MEMORANDUM RE: REMAINING ISSUES

PONSOR, District Judge.

I. INTRODUCTION AND BACKGROUND

On December 16, 1991, the plaintiff, Gentry Gallery, Inc. (“Gentry”) filed suit against The Berkline Corporation (“Berkline”) for infringement of U.S. Patent No. 5,064,244 (“the ’244 patent”). This patent covered a one-armed sectional sofa, with a console positioned between two reclining chairs.

Berkline filed an answer and counterclaim alleging non-infringement, invalidity of the patent (due to prior availability and obviousness), and inequitable conduct. Following discovery, Berkline filed three motions for summary judgment. These motions argued as a matter of law that Berkline’s product did not infringe the ’244 patent, that the patent was invalid due to inequitable conduct by Gentry in obtaining the patent, and that an offer to sell a similar invention by another inventor in 1989 constituted a statutory bar to the plaintiffs patent.

On April 13,1993 this judge, then a Magistrate Judge, issued a Report and Recommendation to the effect that Berkline’s motion for summary judgment on the issue of non-infringement should be allowed. In essence the court found that a “fixed console” between the two reclining chairs was an essential feature of the ’244 patent and that Berk-line’s product did not include any such fixed console. Having apparently disposed of the case on the issue of infringement, the court declined to address the issue of inequitable conduct and recommended that the motion based on that ground be denied. With regard to the question of the so-called “on sale bar” the court found material, disputed issues of fact and recommended that the summary judgment motion offered on that ground be denied as well.

On January 20, 1994 Judge Freedman adopted this court’s Report and Recommendation in toto, allowing Berkline’s motion based on non-infringement and denying the others. This, ordinarily, would have been the end of the case.

[100]*100Berkline, however, argued strenuously that, under law emanating from the Federal Circuit, this court was obliged, even in the face of Berkline’s entitlement to judgment (based on its success on the issue of non-infringement), to address all issues raised by its counterclaims.
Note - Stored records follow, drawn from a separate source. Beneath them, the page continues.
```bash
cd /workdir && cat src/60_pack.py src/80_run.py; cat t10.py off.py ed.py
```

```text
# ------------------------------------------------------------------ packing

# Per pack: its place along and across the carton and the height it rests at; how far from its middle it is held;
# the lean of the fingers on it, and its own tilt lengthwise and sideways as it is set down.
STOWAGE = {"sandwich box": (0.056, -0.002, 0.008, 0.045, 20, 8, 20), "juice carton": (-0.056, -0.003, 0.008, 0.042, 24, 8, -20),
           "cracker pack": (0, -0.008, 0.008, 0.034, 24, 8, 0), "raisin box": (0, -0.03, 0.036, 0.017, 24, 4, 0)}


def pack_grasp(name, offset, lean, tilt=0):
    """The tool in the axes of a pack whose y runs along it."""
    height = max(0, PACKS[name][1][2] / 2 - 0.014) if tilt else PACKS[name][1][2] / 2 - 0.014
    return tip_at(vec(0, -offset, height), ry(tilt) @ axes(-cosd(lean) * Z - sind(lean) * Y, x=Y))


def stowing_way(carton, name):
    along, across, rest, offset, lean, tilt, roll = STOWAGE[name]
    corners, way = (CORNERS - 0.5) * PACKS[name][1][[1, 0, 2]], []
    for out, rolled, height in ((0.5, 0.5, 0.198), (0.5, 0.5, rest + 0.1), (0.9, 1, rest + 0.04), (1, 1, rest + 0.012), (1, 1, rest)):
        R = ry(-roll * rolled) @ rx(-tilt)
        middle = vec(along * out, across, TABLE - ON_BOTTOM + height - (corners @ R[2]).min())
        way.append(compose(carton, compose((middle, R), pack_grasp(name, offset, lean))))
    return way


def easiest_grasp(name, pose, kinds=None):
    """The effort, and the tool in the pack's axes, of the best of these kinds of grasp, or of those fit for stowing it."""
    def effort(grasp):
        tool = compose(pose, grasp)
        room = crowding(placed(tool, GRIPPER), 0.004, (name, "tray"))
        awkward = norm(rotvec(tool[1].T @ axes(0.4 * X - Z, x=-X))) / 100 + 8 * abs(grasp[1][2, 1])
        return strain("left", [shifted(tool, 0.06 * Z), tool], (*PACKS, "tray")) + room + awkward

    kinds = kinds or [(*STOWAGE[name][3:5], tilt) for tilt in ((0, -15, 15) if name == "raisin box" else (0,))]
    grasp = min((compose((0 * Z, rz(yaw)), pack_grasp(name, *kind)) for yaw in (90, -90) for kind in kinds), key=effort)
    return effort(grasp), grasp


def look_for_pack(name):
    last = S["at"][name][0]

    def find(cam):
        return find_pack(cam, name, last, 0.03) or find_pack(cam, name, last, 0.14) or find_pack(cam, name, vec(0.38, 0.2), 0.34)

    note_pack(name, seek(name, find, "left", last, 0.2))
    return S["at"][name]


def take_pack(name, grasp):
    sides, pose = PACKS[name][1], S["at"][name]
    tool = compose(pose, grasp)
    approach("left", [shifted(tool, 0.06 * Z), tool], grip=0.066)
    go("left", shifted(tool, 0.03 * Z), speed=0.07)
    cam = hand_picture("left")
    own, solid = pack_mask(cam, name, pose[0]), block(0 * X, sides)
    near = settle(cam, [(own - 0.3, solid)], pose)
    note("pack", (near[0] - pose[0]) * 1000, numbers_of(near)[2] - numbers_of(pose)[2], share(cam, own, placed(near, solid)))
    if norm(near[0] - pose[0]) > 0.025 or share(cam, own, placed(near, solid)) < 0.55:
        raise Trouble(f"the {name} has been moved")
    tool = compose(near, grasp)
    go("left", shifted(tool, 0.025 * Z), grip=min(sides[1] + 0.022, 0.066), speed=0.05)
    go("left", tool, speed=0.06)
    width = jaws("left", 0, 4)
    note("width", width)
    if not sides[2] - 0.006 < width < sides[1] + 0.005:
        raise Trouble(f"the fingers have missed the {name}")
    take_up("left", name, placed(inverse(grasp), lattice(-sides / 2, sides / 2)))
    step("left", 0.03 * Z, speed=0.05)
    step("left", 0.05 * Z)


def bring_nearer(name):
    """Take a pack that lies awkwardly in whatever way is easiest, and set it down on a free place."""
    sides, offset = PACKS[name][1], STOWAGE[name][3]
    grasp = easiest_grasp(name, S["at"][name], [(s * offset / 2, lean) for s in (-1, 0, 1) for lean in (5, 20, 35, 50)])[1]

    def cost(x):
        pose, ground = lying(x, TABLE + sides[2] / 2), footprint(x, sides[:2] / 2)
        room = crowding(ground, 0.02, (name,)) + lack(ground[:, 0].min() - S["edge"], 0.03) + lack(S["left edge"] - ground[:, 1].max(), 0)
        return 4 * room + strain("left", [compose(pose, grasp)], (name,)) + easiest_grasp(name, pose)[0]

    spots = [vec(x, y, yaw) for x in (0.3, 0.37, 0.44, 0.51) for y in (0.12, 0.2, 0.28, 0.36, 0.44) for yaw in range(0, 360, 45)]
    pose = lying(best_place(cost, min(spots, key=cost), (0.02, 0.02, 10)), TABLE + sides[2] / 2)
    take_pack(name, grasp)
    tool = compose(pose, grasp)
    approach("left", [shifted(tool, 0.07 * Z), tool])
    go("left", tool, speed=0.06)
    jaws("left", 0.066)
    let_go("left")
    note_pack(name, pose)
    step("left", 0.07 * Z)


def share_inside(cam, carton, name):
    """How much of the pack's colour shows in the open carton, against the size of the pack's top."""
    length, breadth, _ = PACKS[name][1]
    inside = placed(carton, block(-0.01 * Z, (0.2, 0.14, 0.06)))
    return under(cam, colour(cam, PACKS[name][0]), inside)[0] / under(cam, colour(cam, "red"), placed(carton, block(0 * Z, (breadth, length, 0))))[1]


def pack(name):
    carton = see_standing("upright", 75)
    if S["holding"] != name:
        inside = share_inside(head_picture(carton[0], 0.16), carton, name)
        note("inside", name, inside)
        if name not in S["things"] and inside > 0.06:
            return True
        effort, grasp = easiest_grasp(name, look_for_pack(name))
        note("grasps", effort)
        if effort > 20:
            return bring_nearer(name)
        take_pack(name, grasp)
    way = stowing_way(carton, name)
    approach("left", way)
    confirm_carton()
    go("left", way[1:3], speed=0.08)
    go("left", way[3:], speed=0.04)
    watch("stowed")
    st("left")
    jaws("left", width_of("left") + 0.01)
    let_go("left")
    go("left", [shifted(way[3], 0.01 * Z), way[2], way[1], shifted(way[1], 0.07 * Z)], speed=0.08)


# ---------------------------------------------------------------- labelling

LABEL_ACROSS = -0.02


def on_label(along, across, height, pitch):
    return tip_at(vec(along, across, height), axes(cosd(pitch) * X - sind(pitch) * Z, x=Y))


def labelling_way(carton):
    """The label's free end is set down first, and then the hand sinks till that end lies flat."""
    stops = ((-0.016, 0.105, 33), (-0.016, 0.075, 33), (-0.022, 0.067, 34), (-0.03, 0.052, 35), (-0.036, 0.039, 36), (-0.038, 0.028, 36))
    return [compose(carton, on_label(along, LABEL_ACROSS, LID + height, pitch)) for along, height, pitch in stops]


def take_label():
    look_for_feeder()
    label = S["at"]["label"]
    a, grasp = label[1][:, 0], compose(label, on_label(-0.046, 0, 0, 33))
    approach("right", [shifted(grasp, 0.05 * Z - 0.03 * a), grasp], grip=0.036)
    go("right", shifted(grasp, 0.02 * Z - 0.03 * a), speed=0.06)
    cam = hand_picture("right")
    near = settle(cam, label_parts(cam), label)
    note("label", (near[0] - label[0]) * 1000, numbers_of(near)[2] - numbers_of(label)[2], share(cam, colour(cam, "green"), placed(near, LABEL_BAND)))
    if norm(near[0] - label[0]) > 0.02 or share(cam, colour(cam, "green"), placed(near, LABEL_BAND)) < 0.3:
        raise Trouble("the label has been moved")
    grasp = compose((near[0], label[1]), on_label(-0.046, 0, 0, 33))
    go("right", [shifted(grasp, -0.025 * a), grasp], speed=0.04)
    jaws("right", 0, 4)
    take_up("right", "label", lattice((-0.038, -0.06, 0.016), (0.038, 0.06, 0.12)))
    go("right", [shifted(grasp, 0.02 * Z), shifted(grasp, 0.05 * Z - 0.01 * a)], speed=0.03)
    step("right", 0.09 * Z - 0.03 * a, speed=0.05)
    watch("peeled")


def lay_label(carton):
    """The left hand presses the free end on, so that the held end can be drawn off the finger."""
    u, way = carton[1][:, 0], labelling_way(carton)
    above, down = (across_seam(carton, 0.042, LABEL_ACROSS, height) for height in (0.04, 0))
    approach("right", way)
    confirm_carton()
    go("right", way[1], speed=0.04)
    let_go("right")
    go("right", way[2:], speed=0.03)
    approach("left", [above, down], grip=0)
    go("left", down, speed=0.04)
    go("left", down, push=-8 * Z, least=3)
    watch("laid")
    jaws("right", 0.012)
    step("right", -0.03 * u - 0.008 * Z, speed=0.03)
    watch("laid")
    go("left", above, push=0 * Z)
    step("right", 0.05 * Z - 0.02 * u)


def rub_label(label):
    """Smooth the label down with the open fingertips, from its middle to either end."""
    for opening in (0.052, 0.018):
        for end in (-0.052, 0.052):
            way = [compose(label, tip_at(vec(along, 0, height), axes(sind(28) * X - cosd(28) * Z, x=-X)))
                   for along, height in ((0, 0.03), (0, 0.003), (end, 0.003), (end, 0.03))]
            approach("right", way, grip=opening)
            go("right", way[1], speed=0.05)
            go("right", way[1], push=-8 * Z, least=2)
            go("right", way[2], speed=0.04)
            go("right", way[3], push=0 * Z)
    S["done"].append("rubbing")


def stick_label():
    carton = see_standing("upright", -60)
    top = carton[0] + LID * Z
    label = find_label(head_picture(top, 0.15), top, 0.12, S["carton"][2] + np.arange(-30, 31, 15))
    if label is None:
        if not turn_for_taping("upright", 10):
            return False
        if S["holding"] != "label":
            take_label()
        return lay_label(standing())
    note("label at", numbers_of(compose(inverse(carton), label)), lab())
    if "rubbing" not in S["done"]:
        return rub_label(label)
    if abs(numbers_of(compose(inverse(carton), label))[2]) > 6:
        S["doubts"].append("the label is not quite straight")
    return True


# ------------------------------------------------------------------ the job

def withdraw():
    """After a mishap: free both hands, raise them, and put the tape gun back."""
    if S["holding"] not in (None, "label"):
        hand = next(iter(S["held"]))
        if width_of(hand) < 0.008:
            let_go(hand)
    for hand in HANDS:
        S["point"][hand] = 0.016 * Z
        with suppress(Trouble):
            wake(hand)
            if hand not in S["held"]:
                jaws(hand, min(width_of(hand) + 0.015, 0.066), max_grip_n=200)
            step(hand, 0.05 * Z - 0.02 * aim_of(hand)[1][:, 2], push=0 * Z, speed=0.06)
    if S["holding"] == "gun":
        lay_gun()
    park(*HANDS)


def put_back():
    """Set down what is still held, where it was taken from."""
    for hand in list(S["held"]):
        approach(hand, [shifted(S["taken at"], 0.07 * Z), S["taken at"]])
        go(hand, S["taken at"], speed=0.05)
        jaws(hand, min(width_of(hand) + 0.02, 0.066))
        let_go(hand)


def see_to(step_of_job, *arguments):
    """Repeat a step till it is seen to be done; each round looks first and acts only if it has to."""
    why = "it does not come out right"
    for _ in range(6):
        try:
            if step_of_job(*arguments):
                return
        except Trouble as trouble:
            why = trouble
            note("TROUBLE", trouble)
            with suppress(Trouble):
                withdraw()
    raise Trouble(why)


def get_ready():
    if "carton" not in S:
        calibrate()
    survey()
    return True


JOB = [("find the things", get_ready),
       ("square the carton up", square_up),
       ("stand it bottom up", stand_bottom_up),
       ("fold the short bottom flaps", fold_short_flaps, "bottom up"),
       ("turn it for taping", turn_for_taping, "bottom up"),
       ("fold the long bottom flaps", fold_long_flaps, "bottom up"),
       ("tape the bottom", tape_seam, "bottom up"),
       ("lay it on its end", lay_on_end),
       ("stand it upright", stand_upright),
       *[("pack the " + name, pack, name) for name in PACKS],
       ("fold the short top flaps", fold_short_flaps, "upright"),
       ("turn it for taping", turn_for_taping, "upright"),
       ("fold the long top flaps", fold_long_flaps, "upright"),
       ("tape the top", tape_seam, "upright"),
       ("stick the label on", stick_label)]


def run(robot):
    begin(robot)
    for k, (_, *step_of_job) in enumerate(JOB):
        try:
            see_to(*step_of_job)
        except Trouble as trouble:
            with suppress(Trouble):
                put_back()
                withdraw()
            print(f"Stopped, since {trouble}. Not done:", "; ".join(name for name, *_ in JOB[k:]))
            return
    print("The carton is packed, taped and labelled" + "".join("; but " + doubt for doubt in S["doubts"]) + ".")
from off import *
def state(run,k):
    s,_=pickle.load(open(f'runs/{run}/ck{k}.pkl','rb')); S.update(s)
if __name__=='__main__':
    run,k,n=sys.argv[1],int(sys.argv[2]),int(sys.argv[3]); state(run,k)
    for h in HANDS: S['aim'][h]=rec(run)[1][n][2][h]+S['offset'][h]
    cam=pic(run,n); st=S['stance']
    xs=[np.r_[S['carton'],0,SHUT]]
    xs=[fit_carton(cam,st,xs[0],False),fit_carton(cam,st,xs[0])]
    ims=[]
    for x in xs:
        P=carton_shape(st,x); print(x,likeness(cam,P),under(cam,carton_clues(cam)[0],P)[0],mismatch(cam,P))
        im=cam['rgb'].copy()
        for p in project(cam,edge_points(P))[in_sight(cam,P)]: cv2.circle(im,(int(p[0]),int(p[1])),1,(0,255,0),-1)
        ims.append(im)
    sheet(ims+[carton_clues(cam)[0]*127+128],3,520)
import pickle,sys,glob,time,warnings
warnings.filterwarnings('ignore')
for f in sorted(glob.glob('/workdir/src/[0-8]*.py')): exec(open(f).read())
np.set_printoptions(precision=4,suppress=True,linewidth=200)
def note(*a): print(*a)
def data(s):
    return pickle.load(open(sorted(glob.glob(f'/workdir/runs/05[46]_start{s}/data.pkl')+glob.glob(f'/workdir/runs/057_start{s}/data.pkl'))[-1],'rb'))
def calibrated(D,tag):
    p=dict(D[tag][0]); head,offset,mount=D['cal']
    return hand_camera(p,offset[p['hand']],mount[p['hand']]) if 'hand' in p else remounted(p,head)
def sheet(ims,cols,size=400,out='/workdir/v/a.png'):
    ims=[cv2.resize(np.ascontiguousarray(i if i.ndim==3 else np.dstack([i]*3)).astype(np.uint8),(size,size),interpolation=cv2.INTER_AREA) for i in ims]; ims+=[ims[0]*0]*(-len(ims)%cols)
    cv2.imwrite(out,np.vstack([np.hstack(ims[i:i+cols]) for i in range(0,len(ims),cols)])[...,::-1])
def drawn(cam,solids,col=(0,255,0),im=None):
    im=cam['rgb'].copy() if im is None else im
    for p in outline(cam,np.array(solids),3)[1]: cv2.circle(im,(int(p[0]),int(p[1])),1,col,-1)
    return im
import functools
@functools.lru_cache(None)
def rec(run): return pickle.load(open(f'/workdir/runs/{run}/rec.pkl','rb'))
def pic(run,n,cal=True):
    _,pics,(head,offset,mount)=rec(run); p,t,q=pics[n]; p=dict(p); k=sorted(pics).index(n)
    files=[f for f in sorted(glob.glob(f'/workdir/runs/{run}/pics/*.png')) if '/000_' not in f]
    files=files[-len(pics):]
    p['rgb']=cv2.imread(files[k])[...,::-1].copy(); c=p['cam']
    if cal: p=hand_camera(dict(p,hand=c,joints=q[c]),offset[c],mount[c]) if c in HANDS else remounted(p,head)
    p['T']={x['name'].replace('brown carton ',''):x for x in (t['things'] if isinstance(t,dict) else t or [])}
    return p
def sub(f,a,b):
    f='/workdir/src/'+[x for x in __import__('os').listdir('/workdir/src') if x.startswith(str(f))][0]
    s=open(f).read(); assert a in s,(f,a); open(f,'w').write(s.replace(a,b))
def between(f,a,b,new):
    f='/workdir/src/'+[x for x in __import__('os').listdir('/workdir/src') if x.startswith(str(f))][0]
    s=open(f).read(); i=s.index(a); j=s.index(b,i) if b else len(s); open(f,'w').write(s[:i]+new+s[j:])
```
Gentry disagreed, but this court eventually decided that the more prudent course was to address all the issues, as Berkline demanded. On November 10, 1994, the case having been transferred to this docket following my appointment to the district court, an order issued setting a schedule for further proceedings on Berkline’s remaining counterclaims.

Trial commenced on September 5 and concluded on September 11, 1995. After submission of post-trial briefs the court heard closing arguments on November 9, 1995. At that time the court ruled in favor of Gentry from the bench on two of the four remaining issues: the on-sale bar and the claim of inequitable conduct.

The court concluded, first, that no credible evidence supported Berkline’s claim of a pri- or offer of sale. The testimony of Berkline’s witness, Durling, was rejected on the ground that the court’s observations of the witness led to the conviction, or at least strong suspicion, that his testimony was animated by bias against Gentry and some of its employees, and lacked credibility in other respects.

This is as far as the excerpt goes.